Aujourd’hui, il l’affirme : il n’écoute plus ce qui se raconte et il avance. Et il ne masque rien, passant plusieurs heures par semaine à répondre aux supporters via ses comptes Facebook et Twitter. Marcel Koller est comme ça. Il s’ouvre, ne se cache pas et avance par la pédagogie tout en acceptant de se remettre en cause. Après l’échec d’une qualification à la Coupe du monde 2014, le Suisse avait alors expliqué vouloir accentuer l’exigence en défense – « nous voulons être actif et non être toujours dans l’attente » – et apposer définitivement sa philosophie – « nous voulons développer notre identité. Devant, on va chercher l’attaque rapide, les échanges fréquents et le gegenpressing. » Ce qu’il a réussi à installer autour de la génération dorée demi-finaliste de la Coupe du monde U20 en 2007 (Harnik, Junuzović, Suttner, Prödl) et des cadres expérimentés que sont Alaba, Arnautović et Marc Janko (16 buts en 20 matchs de championnat cette saison avec le FC Bâle). Koller : « Un bon entraîneur ne doit pas juste traiter ses joueurs avec froideur, non. Un bon entraîneur doit aussi avoir des capacités psychologiques développées. Et il doit rester flexible. »

« Tu peux tout donner et tout perdre au final »

Reste qu’au-delà des résultats, il y a surtout l’homme Marcel Koller, un adepte de la vieille école, apôtre du tableau en papier et bâtisseur affiché.
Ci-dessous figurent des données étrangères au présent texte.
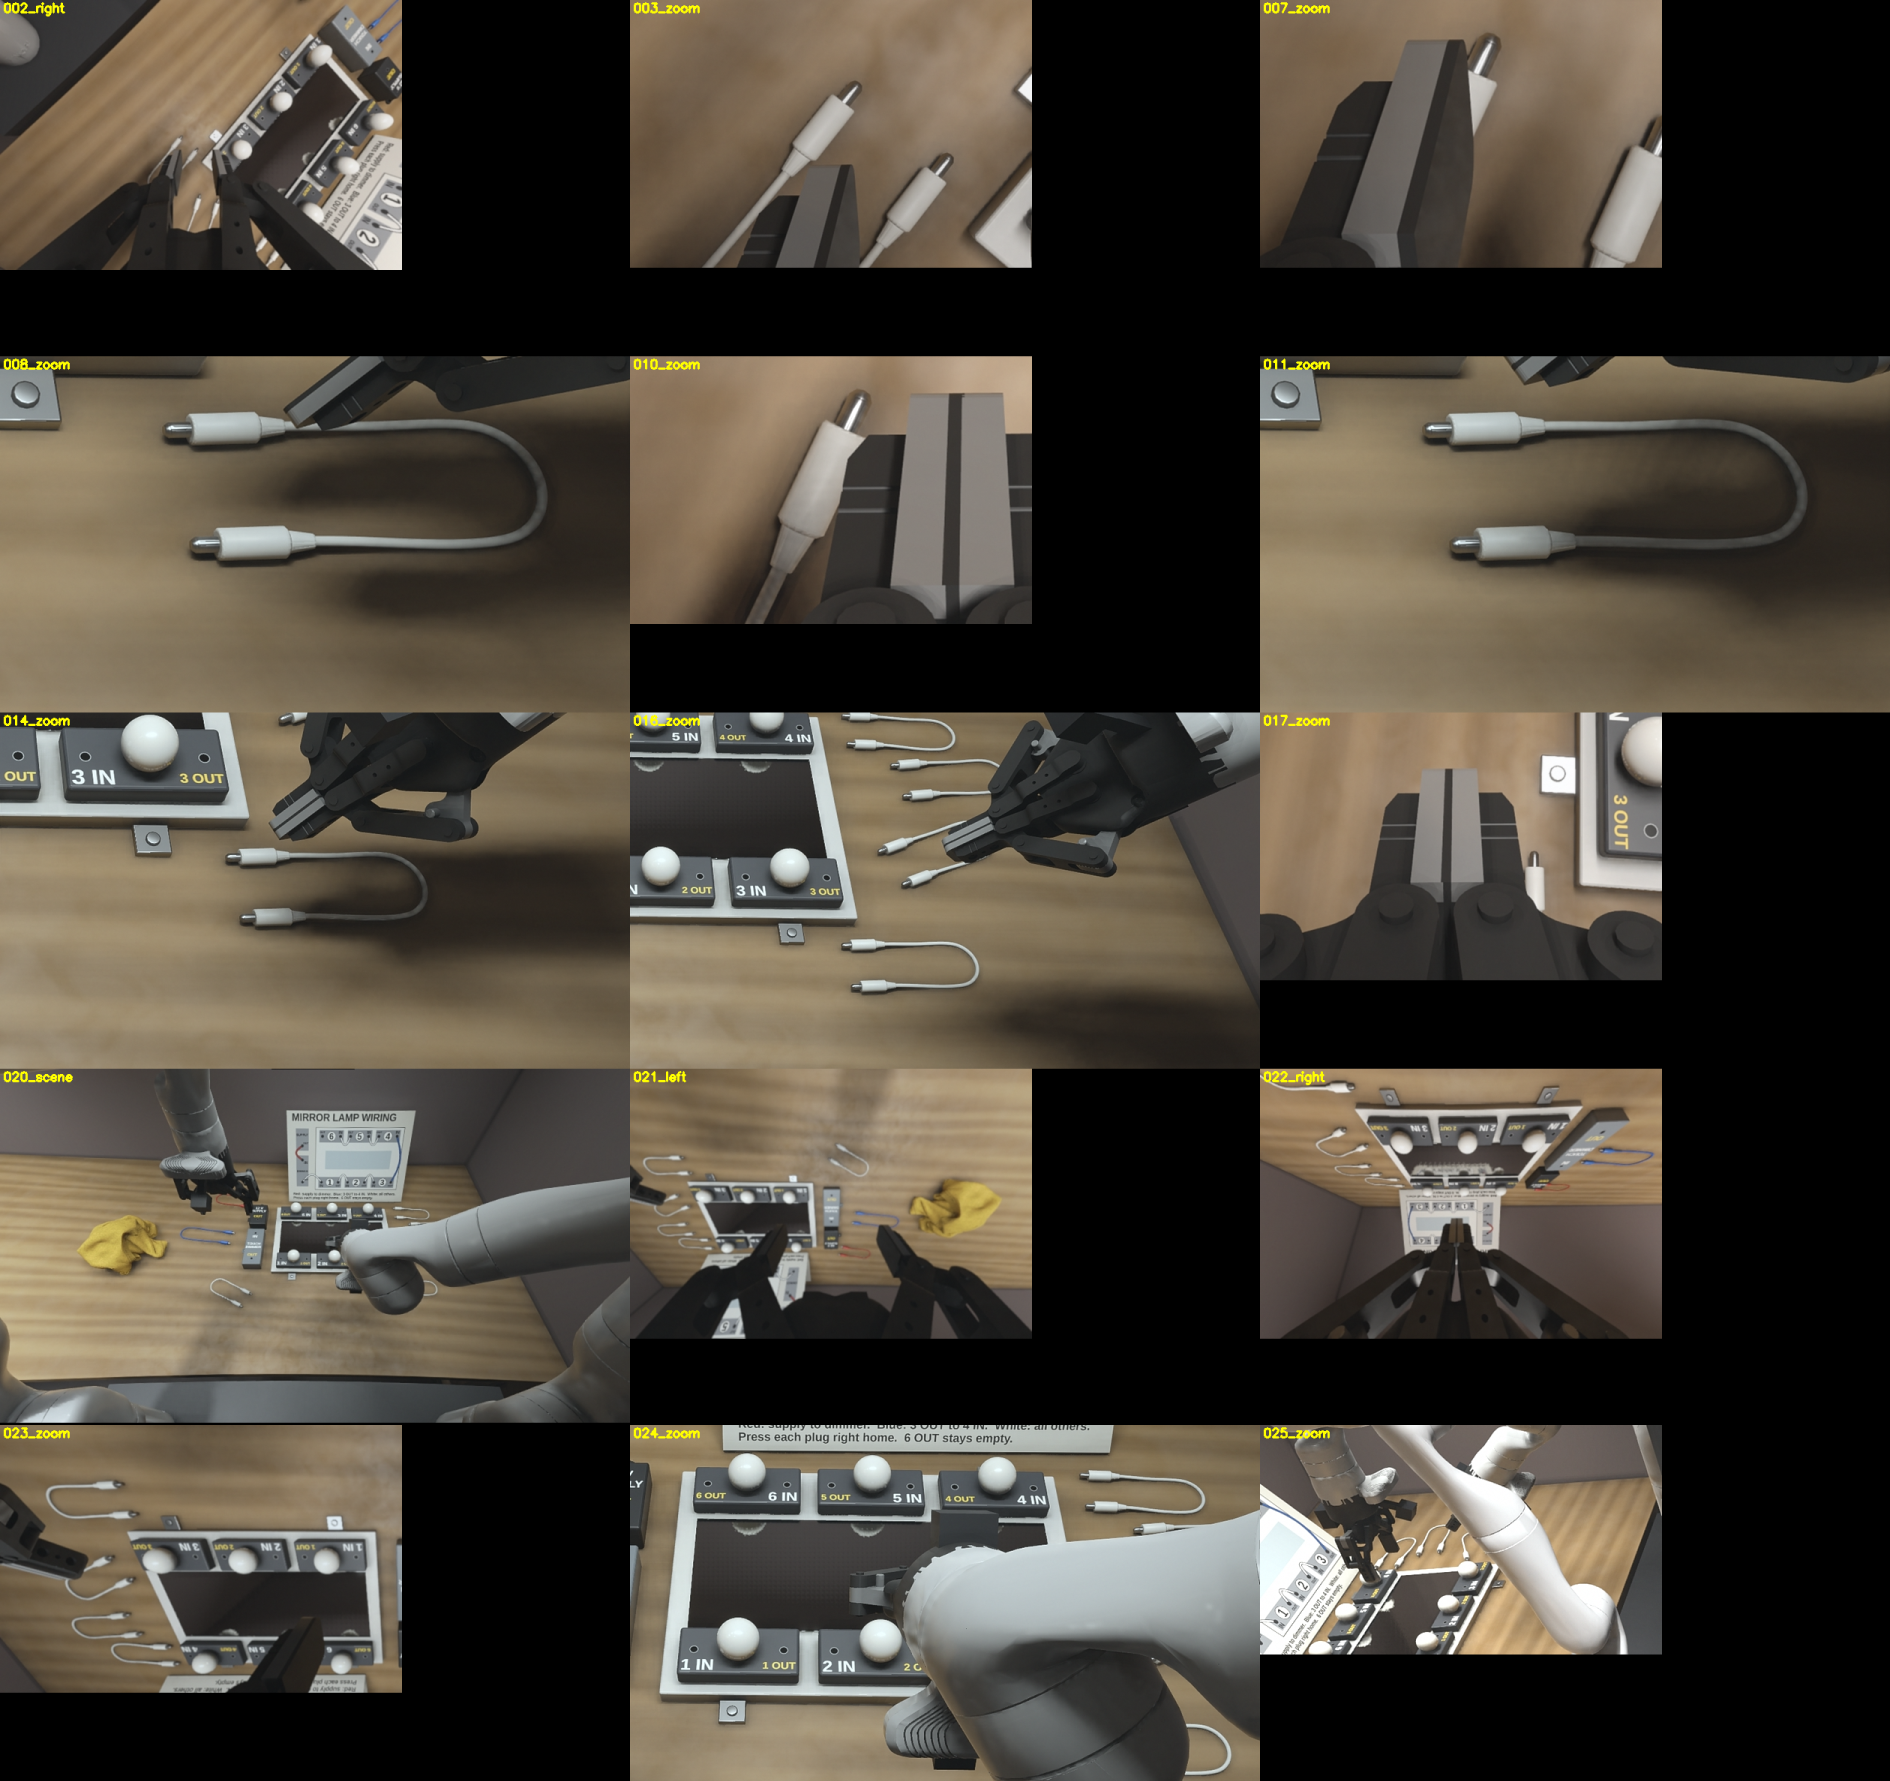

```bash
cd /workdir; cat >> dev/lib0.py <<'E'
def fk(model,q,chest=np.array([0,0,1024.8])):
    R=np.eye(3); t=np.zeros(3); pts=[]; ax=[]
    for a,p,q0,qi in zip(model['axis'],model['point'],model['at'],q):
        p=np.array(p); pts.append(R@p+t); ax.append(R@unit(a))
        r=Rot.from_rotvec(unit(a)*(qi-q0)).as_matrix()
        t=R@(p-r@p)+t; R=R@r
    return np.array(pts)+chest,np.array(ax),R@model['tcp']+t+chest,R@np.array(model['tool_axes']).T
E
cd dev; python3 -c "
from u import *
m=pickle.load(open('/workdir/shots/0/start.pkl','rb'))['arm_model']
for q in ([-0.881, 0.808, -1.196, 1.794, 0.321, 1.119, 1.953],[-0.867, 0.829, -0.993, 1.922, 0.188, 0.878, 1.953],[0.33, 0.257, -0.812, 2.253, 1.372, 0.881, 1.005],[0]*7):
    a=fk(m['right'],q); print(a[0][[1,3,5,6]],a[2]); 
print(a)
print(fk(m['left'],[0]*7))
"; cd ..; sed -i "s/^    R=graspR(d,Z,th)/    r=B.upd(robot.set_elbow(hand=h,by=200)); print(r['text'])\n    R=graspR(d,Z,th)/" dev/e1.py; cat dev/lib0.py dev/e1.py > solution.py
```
Un entraîneur qui a surtout fait taire toutes les critiques qui l’entouraient à son arrivée à Vienne. L’Euro 2016 est pour l’Autriche la concrétisation d’une nouvelle ère, à l’image de ce qu’il s’est passé en Pologne, et doit servir de « première étape pour grandir dans un grand tournoi » . Avant la compétition, Koller avait expliqué avoir visionné plus de soixante rencontres différentes de ses adversaires du premier tour (Hongrie, Islande, Portugal), mais avait aussi affiché son caractère prévenant : « Dans ce type de compétition, si vous êtes malchanceux, vous pouvez être éliminés rapidement. Tu peux tout donner et perdre au final, c’est le problème avec le foot. » C’est ce qu’il s’est passé lors du premier match contre la Hongrie (0-2) à l’issue duquel David Alaba a demandé à ses coéquipiers « d’oublier ce qu’il s’est passé » , alors que Marcel Koller a appelé ses joueurs à « se relâcher » . C’est la prochaine mission de cette équipe entourée de promesses. L’avenir est aussi à ce prix.